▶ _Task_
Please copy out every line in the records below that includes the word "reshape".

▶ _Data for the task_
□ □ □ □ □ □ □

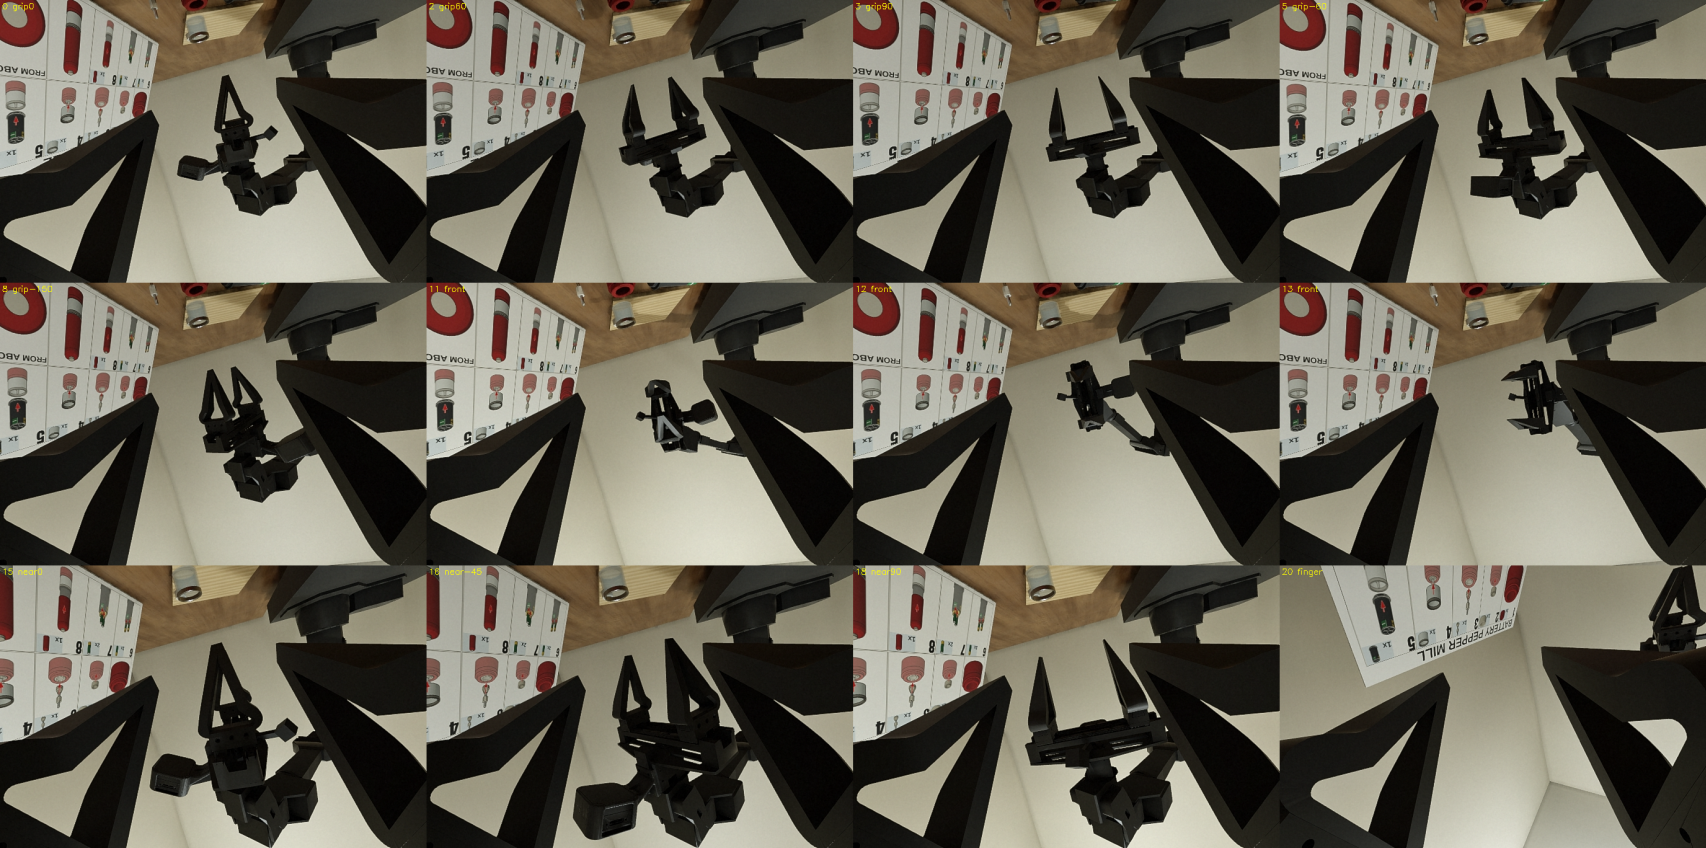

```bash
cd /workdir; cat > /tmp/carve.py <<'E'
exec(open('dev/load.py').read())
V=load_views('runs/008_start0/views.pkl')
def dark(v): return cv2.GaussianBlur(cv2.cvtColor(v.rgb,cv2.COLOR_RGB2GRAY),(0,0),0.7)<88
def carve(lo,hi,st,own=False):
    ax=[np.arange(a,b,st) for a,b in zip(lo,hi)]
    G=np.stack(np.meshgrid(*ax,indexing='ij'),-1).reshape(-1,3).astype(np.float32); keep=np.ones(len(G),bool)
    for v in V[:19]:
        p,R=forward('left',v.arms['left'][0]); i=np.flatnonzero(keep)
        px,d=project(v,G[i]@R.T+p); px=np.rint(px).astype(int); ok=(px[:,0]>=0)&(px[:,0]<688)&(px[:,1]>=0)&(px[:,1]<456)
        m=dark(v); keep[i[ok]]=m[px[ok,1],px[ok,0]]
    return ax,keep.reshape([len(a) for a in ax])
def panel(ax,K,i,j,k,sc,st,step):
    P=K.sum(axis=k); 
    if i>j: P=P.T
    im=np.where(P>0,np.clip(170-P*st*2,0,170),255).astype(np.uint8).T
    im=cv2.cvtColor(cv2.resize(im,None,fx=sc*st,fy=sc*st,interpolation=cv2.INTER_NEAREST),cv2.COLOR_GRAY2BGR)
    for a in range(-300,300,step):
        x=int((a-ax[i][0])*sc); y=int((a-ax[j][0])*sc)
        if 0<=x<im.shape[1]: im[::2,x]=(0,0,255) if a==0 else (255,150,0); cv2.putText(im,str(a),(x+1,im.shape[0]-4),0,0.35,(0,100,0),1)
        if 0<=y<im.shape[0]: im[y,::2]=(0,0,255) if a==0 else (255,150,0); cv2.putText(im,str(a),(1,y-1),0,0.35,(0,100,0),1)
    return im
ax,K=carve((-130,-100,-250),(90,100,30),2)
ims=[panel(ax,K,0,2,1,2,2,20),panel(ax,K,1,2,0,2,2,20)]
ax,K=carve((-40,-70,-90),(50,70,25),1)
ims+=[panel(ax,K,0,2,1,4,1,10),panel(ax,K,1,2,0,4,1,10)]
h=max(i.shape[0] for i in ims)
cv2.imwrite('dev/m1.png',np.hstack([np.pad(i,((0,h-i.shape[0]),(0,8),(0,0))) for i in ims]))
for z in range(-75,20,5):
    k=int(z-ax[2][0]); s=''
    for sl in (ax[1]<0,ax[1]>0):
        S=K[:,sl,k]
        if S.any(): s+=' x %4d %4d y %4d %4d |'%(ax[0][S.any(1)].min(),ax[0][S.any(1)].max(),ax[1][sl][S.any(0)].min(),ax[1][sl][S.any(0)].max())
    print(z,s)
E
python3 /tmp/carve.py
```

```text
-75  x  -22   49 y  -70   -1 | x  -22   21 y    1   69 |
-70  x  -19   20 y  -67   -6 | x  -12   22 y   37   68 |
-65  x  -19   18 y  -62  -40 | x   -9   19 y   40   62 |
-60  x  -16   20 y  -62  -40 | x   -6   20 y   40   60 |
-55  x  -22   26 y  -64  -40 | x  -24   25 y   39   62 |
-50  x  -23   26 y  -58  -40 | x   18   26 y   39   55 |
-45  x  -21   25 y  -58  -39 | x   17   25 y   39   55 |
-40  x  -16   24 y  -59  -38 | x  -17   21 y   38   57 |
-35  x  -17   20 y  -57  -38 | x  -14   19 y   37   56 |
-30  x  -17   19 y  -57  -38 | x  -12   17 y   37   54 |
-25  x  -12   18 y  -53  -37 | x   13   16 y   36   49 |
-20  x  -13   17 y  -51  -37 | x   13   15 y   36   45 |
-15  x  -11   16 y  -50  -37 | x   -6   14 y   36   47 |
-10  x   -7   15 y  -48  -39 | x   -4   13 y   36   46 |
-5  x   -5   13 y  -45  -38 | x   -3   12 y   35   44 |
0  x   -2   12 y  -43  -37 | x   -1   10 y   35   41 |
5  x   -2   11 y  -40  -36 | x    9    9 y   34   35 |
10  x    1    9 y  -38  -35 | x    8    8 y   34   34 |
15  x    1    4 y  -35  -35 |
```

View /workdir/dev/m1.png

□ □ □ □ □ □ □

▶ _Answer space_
    G=np.stack(np.meshgrid(*ax,indexing='ij'),-1).reshape(-1,3).astype(np.float32); keep=np.ones(len(G),bool)
    return ax,keep.reshape([len(a) for a in ax])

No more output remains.